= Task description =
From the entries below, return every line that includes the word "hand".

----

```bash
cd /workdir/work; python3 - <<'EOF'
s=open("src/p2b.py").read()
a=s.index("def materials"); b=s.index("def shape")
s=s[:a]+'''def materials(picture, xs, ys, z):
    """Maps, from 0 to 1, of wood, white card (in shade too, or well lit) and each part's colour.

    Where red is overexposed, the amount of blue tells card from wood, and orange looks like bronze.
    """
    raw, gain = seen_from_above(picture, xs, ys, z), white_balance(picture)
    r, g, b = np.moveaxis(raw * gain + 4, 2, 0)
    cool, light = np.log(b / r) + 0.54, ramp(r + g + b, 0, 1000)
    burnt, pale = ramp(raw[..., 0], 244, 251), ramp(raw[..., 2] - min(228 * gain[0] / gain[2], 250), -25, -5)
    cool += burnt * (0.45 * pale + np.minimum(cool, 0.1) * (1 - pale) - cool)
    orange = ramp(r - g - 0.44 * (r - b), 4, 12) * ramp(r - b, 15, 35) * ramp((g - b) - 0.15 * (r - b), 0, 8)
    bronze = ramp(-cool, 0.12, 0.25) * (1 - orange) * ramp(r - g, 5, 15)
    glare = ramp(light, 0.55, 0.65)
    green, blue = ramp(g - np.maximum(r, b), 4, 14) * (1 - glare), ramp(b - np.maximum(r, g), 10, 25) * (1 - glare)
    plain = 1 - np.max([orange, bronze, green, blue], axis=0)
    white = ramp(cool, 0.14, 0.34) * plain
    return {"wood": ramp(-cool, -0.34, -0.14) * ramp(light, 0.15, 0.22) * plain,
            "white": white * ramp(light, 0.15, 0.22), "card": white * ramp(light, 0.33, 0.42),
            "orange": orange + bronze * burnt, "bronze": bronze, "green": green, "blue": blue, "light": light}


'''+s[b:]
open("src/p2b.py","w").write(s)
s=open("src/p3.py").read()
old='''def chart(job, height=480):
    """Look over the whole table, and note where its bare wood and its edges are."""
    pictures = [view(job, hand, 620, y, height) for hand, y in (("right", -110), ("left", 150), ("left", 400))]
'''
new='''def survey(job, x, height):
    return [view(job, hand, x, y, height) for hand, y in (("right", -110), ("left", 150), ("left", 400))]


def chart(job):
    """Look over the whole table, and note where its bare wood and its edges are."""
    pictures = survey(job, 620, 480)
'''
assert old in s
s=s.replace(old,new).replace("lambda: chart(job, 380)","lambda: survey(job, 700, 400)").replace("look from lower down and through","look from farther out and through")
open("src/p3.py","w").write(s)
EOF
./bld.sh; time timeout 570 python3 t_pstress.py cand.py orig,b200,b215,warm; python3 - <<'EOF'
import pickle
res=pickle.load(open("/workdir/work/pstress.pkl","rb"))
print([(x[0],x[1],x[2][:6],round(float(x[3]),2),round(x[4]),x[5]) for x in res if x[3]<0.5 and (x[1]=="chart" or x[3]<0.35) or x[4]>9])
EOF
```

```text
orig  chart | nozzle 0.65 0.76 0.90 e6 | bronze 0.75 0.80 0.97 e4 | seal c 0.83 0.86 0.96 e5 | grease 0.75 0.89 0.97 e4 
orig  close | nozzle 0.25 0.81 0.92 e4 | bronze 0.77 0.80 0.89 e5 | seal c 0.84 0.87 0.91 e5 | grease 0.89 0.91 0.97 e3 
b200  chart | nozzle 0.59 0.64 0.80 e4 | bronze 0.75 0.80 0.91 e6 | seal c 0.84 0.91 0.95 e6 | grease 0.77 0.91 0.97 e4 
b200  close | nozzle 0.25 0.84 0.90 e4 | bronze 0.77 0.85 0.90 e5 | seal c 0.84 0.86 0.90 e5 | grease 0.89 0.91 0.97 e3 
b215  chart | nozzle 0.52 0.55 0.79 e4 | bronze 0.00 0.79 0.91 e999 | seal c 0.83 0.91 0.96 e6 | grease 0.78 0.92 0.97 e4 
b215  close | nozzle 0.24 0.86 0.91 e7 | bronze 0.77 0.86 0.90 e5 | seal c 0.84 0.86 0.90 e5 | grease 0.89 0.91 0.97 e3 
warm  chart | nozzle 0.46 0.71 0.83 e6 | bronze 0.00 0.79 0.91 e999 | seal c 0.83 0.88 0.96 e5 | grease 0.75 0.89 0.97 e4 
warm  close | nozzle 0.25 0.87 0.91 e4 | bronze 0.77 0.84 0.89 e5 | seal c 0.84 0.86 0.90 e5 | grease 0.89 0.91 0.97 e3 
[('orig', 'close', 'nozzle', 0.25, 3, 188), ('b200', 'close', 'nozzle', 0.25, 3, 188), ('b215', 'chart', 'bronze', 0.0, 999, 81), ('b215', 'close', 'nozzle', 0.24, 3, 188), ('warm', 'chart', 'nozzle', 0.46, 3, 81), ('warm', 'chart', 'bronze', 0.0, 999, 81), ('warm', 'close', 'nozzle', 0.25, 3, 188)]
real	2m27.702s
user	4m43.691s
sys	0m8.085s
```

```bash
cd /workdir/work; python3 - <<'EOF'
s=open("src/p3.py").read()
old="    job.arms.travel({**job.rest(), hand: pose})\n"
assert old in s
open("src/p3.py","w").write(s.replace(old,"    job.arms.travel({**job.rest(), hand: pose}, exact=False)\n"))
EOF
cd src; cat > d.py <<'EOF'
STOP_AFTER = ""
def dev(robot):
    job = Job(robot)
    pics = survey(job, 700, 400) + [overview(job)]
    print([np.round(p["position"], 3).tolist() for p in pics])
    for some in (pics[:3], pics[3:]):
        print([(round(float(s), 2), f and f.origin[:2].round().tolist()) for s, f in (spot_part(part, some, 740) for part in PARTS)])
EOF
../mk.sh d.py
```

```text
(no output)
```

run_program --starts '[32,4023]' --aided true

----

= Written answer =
    pictures = [view(job, hand, 620, y, height) for hand, y in (("right", -110), ("left", 150), ("left", 400))]
    return [view(job, hand, x, y, height) for hand, y in (("right", -110), ("left", 150), ("left", 400))]
old="    job.arms.travel({**job.rest(), hand: pose})\n"
open("src/p3.py","w").write(s.replace(old,"    job.arms.travel({**job.rest(), hand: pose}, exact=False)\n"))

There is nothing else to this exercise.